10. DELETION OR RETURN
10.1 Upon termination, Processor shall delete all Controller Personal Data within 30 days, unless Customer requests return in a standard format.
10.2 Legal retention requirements override deletion.
11. CCPA
11.1 Processor is a Service Provider.
11.2 Processor shall not sell, share, retain, use, or disclose Controller Personal Data except to provide the Service.
12. LIABILITY
12.1 Liability is subject to Section 7 of the Main Agreement.
12.2 Each Party is liable for direct damages and GDPR fines attributable to its breach.
13. GOVERNING LAW
13.1 Governed by the laws of the State of Delaware, USA.
13.2 Exclusive jurisdiction: courts in New Castle County, Delaware.
14. EXECUTION & ADOPTION
14.1 This DPA is incorporated by reference into the Main Agreement and becomes effective upon Customer's acceptance of the InboxPilot Terms of Service.
14.2 By using the Service, Customer acknowledges and agrees to be bound by the terms of this DPA. No separate signature is required for this DPA to be effective.
14.3 If Customer requires a signed DPA for compliance purposes, Customer may download the PDF version, complete the required information, sign it, and return it to support@inboxpilot.co. Upon receipt of a signed DPA, the signed version will supersede this automatically incorporated DPA.
ANNEX I – SUB-PROCESSORS
The following sub-processors are authorized to process Controller Personal Data:
- Amazon Web Services, Inc. - Cloud hosting (USA)

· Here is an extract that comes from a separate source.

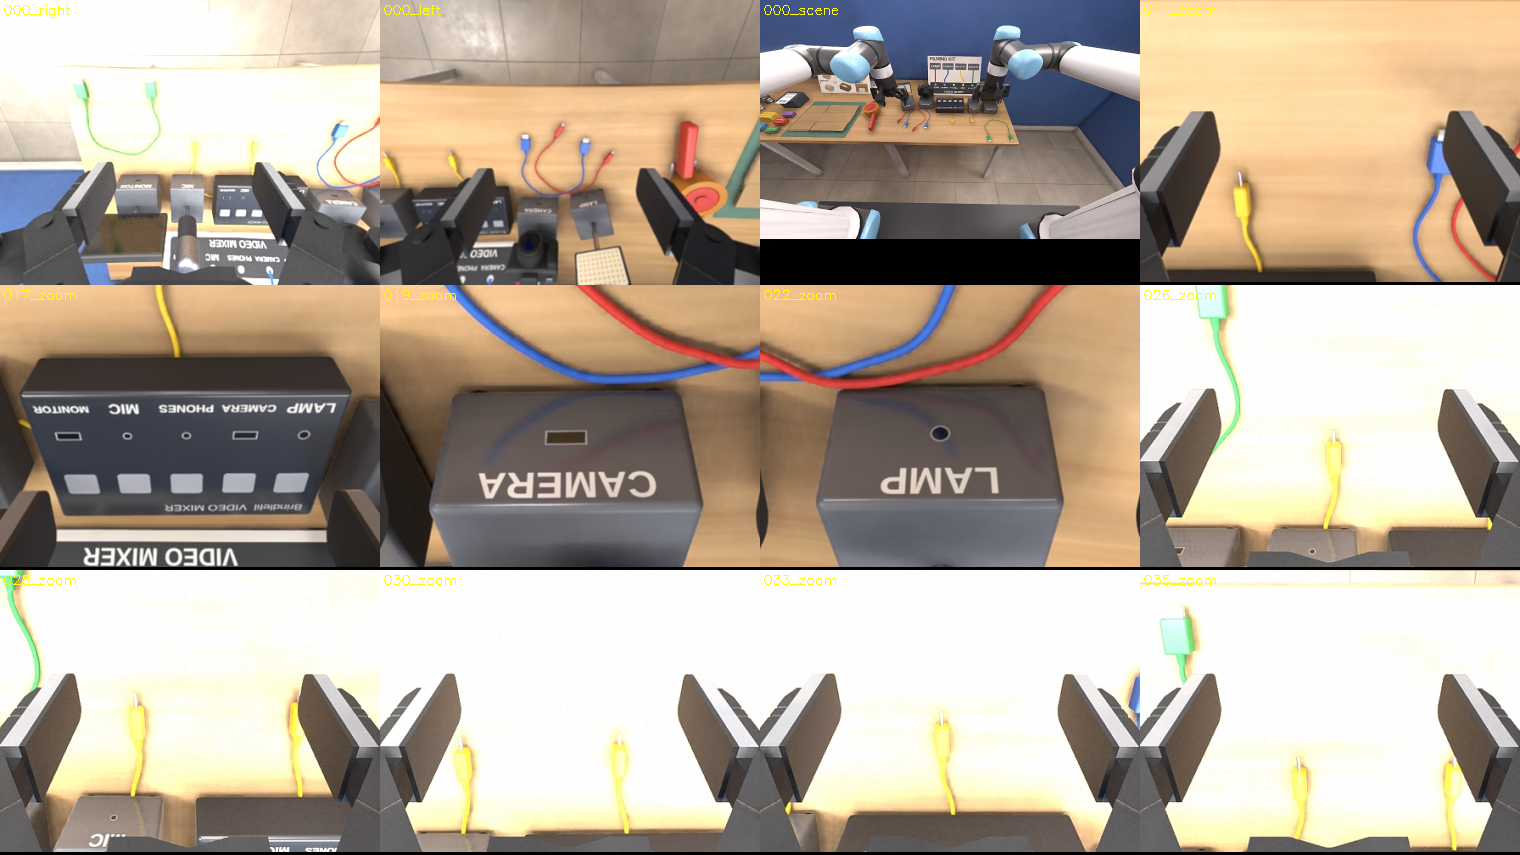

- Google LLC - Gmail/Outlook OAuth (USA)
- OpenAI, LLC - AI services (USA)
- Stripe, Inc. - Payments (USA)
- Zendesk, Inc. - Support tickets, optional (USA)
Updated: October 1, 2025
ANNEX II – SECURITY MEASURES
Encryption: AES-256 at rest; TLS 1.3 in transit
Access Control: MFA, RBAC, least privilege
Logging & Monitoring: Real-time alerts, 90-day audit logs
Backups: Daily encrypted backups, 30-day retention
Incident Response: Less than 1 hour initial response, tested quarterly
Training: Annual security training for all staff
ANNEX III – STANDARD CONTRACTUAL CLAUSES (EU)
The Standard Contractual Clauses (Module 2: Controller to Processor) per Commission Decision (EU) 2021/914 are incorporated by reference.
The full text of the EU Standard Contractual Clauses is available at: https://eur-lex.europa.eu/eli/dec_impl/2021/914/oj
ANNEX IV – UK INTERNATIONAL DATA TRANSFER AGREEMENT / ADDENDUM
For transfers of Personal Data from the United Kingdom to the United States, the UK International Data Transfer Agreement (IDTA) or the International Data Transfer Addendum to the EU Standard Contractual Clauses (as applicable) are incorporated by reference.